Le Général a disparu est le roman de toutes les tentations : l’abandon, le renoncement, la fuite, l’exil en Irlande – Pour Balzac, et pour moi aussi, Daniel O’Connell, c’est aussi grand que Napoléon. C’est le libérateur de l’Irlande au XIXe, et plus encore. Un héros de roman ! –, ou alors l’action militaire, une (re)prise du pouvoir. C’est en écrivain que Georges-Marc Benamou s’empare de cette histoire, qui a fait l’Histoire du Général. Cette disparition, ces hésitations, ces doutes, et finalement cette profonde détermination d’être là où il doit être, quoi qu’il arrive. Du Palais à Baden-Baden, ce roman pressé est un combat de boxe, tout va très vite, on retient son souffle, on est admiratif de la prouesse romanesque de la construction, de la composition, par les portraits de ces hommes d’action ou de pouvoir, par le regard aiguisé de l’écrivain, les esquives, les éclats, la vision romanesque d’un homme qui tremble et qui est sur le point de tomber. Ce n’est pas un livre de plus sur le Général de Gaulle, c’est un roman du pouvoir qui chancelle et qui se redresse par la grâce stratégique de Massu, l’homme qui a su parler au Général. Le vieux soldat – l’écrivain en dresse un portrait troublant de vérité et de force, ce qui est d’autant plus admirable qu’il s’agit là du mal aimé, du para honni – qui a convaincu le vieux Général. Ce n’est jamais la question de la vraisemblance historique qui nous occupe, mais celle de la vérité du roman, et son style, musical, léger, gracieux, éblouissant, le swing de l’écrivain, comme il fut celui du boxeur Mohamed Ali.
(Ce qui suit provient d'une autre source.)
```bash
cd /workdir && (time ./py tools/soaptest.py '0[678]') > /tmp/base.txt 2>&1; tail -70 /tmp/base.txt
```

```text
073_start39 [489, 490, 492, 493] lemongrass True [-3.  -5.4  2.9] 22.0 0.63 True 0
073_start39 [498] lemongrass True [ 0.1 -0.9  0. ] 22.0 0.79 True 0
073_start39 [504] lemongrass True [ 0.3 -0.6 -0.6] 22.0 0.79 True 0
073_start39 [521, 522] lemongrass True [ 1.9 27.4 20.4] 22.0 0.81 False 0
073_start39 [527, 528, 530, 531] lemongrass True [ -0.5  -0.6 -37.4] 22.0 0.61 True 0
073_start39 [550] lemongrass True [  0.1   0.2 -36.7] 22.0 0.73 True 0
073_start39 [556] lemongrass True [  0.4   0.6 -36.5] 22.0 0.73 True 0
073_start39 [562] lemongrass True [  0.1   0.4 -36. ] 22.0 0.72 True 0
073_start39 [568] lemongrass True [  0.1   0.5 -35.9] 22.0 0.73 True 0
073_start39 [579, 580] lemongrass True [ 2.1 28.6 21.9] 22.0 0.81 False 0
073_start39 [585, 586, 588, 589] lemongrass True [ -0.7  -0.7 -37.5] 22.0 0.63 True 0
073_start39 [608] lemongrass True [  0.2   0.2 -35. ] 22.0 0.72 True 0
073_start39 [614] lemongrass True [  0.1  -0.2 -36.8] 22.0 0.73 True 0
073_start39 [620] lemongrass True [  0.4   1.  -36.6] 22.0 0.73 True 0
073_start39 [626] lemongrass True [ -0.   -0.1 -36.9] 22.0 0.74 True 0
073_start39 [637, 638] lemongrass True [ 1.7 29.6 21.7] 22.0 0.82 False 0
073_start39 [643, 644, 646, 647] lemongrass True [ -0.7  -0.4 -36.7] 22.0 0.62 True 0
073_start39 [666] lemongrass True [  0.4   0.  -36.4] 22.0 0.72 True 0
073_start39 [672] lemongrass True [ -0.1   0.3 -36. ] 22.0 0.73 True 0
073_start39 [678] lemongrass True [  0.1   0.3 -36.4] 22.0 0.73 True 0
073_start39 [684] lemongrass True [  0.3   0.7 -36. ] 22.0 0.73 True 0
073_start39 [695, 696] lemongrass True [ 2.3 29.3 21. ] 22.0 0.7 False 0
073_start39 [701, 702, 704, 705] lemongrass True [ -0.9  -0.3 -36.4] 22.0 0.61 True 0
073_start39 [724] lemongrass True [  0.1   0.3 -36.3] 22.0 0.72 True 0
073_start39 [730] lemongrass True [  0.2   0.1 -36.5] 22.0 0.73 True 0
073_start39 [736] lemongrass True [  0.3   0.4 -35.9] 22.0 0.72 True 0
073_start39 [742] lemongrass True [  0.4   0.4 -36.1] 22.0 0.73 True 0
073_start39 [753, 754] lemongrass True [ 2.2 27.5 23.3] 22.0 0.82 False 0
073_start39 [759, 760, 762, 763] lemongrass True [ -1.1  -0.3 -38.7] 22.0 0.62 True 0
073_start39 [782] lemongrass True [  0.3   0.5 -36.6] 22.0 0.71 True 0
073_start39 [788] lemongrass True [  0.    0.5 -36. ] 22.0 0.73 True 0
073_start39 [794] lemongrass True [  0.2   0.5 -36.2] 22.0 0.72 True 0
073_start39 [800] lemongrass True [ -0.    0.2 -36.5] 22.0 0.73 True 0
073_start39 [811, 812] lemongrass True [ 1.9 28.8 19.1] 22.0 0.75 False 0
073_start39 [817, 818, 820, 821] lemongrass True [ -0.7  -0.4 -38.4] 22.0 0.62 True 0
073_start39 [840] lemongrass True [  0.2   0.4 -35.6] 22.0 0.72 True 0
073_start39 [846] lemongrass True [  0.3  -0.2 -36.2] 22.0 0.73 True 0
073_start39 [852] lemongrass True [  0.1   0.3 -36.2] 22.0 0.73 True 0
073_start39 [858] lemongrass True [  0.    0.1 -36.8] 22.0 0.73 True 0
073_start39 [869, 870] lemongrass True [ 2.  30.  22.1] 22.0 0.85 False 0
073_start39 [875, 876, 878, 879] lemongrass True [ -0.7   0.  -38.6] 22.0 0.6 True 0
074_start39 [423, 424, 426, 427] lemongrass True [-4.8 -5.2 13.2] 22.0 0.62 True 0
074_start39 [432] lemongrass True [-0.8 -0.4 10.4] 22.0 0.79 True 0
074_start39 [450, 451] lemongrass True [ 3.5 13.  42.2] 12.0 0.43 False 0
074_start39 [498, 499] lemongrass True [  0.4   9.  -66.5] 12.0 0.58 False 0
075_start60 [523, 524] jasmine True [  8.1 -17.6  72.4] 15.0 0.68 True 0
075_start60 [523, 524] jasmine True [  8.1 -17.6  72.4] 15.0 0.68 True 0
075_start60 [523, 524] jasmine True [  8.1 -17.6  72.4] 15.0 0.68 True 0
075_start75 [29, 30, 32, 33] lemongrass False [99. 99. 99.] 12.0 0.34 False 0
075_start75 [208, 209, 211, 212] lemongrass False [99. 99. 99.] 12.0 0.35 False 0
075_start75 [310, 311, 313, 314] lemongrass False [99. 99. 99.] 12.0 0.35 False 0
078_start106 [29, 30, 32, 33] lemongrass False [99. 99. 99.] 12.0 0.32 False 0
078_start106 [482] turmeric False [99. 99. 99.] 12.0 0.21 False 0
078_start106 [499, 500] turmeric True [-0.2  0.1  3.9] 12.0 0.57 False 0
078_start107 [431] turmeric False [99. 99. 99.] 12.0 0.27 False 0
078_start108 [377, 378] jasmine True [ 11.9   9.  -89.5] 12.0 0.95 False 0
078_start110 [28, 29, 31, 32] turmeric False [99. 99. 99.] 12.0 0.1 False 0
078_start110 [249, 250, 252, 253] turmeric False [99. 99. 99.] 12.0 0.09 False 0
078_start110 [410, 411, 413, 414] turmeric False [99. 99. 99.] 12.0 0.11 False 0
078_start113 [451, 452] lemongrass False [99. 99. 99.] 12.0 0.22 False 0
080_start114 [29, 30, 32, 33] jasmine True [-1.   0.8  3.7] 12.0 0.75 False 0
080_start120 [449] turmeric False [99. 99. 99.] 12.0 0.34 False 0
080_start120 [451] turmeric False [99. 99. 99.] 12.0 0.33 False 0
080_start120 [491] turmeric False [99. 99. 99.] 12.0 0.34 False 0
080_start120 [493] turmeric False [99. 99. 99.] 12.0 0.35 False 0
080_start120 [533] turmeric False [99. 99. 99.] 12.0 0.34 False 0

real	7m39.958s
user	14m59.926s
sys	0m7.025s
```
« Il se dirige vers son bureau, comme le gladiateur va à l’arène. Il se répète, tel un mantra, les paroles de Toto. Il est un para ; il en a vu d’autres ; et cette fois, il ne va pas se faire avoir par le Grand. Il va se faire entendre, se battre, ne rien céder. Ce sera Lui qui sera forcé d’écouter, et Massu va y aller fort sans prendre de gants, sans tortiller. Le dernier combat de sa vie, le plus noble… ».
Georges-Marc Benamou n’ignore rien des enjeux, des complots, des intrigues, des coups, des complots naissants, des rancœurs, des règlements de compte, des rares fidélités, comme il n’ignore rien de l’art du roman, de sa force tellurique, qui comme toujours, éclaire l’Histoire. Le Général a disparu se lit comme il s’entend, comme il se voit, l’art du romancier est littéralement de vous faire voir les situations qu’il imagine, les dialogues qu’il compose, de nous faire entendre les voix, celle du Général, de Massu, de Toto, de Pompidou, de Mendès et les silences qui accompagnent cette disparition. Sur le ring de l’Histoire, Georges-Marc Benamou nous offre un étourdissant combat, celui de l’homme du 18 juin face à ses ombres et ses démons.